PHILLIPPE WATANABE
SÃO PAULO, SP (FOLHAPRESS) – Os 3.358 focos de queimada registrados na Amazônia no último dia 22 representam o maior valor para o mês de agosto desde 2002, apontam dados do programa Queimadas, do Inpe (Instituto Nacional de Pesquisas Espaciais).

Em 23 de agosto de 2002, foram registrados 3.548 focos de calor. No dia 25 daquele mês, outras 3.300 queimadas foram capturadas pelo satélite do Inpe.
Nenhum outro dia de agosto dos últimos 20 anos ultrapassou os 3.000 focos de calor. Os meses de agosto e setembro costumam ser os com maiores números de queimadas na Amazônia.

A análise da reportagem compara somente os valores correspondentes a agosto e parte de 2002. Foi nesse ano que entraram em operação novos e mais sensíveis sensores do Inpe para queimadas.

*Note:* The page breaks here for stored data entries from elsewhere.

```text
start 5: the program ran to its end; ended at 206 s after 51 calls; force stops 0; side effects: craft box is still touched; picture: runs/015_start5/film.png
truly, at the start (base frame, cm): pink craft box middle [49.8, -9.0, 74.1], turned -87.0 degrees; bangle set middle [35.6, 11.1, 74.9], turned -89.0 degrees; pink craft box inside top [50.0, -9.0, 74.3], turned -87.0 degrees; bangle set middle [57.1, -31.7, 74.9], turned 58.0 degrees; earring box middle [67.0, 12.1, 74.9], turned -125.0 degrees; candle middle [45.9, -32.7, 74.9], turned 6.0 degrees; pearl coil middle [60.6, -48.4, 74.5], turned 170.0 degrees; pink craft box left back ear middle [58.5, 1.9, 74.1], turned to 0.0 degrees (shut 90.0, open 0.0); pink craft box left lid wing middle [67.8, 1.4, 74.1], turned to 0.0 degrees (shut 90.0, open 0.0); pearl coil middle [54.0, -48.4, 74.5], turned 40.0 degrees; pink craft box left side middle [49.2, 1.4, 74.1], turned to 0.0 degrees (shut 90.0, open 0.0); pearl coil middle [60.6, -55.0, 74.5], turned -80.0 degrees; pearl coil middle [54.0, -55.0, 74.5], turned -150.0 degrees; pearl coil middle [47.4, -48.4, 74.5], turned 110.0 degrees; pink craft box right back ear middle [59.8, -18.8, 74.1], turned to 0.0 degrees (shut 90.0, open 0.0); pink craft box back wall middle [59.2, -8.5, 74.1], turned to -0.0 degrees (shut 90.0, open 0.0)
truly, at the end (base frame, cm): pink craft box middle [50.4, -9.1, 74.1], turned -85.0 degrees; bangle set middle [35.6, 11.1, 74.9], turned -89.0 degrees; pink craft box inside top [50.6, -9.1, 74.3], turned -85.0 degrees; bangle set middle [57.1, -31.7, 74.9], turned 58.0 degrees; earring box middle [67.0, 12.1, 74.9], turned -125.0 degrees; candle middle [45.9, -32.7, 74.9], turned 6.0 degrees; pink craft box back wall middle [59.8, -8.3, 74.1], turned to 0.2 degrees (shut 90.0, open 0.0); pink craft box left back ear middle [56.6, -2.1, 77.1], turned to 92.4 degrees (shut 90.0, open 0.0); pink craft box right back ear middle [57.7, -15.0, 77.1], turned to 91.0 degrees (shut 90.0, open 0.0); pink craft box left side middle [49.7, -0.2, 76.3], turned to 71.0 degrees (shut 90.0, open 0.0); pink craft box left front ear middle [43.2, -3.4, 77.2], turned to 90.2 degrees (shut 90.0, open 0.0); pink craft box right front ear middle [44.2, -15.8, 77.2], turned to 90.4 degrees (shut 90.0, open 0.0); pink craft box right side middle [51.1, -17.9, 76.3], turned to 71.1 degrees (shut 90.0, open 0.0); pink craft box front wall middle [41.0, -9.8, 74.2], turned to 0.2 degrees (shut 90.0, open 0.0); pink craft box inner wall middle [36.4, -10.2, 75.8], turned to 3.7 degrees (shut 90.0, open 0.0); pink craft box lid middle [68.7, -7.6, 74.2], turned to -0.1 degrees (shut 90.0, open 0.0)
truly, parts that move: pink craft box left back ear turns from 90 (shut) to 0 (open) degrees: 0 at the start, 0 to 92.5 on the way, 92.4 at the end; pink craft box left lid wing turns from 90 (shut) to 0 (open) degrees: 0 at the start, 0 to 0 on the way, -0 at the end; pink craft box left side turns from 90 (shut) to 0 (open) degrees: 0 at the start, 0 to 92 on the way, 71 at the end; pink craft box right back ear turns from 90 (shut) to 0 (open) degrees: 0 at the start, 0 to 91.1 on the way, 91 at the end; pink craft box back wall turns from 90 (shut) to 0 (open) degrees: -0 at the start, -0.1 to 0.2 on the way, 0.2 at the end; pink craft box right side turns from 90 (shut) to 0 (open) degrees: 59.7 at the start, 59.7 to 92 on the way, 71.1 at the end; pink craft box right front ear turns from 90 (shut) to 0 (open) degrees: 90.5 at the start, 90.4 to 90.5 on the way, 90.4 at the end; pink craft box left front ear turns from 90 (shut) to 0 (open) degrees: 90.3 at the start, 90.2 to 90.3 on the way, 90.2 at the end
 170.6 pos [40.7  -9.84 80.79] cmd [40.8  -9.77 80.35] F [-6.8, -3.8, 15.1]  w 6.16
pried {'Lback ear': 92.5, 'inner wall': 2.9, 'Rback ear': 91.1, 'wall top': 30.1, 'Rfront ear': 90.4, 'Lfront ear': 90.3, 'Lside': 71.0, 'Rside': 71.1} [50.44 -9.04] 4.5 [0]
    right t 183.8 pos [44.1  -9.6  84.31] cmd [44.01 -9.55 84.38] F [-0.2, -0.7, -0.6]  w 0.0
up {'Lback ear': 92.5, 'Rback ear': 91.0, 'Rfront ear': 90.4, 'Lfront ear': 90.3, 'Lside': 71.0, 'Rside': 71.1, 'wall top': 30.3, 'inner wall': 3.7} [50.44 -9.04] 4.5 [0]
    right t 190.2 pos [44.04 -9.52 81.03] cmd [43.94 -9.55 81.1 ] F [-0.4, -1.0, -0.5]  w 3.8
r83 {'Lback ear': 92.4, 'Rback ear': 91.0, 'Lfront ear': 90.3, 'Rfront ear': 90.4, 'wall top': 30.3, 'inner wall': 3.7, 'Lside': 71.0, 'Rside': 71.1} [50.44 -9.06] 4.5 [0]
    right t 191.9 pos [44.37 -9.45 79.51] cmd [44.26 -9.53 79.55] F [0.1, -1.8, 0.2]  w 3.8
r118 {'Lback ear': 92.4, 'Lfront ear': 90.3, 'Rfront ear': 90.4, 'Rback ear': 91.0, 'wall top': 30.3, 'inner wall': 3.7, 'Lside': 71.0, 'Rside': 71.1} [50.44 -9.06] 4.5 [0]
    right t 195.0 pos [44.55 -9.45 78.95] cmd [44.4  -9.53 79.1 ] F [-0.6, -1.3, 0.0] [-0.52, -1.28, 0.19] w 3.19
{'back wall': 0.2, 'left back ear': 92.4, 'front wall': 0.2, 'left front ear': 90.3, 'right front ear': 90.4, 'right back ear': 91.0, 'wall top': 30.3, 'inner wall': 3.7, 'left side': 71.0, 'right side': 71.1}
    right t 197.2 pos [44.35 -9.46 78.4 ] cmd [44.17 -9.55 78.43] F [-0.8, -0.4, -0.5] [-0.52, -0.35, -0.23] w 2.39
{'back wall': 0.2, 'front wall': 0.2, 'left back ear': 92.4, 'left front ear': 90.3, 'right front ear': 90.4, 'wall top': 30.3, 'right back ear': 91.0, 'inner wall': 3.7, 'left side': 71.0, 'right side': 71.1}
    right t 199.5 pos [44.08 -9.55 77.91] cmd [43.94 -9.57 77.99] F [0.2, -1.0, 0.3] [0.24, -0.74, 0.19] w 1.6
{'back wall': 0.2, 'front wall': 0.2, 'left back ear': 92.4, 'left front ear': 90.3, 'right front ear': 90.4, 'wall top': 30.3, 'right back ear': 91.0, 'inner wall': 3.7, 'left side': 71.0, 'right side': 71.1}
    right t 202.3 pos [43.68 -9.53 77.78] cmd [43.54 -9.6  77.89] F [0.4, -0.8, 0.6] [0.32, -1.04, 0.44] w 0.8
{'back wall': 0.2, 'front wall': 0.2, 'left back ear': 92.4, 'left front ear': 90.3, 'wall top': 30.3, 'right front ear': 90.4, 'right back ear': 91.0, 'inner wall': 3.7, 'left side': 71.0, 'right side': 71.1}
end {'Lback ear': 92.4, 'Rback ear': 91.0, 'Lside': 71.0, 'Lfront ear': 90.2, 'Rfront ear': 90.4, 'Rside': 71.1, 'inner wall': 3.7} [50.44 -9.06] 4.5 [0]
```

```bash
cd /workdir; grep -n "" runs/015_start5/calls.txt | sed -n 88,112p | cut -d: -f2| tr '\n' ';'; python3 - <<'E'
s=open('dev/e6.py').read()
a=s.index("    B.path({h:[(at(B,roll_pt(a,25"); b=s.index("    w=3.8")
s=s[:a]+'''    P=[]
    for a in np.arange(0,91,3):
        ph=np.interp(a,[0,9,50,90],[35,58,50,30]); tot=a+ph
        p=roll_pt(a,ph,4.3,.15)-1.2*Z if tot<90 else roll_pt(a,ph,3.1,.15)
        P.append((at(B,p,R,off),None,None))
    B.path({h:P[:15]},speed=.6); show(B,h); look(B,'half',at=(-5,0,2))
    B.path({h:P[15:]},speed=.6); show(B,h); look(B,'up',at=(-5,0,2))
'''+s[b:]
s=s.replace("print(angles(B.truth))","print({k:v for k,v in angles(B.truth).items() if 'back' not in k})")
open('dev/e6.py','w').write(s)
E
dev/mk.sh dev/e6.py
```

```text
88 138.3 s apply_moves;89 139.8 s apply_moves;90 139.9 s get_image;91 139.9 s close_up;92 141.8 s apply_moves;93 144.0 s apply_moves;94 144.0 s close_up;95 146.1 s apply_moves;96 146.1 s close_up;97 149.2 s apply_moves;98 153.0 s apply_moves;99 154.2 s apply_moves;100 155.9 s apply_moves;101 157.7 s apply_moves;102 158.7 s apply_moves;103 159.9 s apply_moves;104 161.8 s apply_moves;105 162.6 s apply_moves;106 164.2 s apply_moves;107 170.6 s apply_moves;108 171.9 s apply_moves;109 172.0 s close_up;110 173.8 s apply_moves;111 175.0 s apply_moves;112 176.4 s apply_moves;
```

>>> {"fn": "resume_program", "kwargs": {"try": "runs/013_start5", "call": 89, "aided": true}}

O número de focos no último dia 22 é elevadíssimo, considerando as últimas duas décadas. Além dos três dias em que um dado tão expressivo foi registrado, outros poucos, em 2003, 2004 e 2005, aproximaram-se dos 3.000 focos em 24 horas.

Vale destacar que 2004 e 2005 foram anos recordistas de queimadas. O início do século 21 foi marcado por enormes desmatamentos na Amazônia. Considerando que desmate e queimadas são ações interligadas, é de se esperar que, em momentos de grande derrubada, haja também grandes focos de fogo.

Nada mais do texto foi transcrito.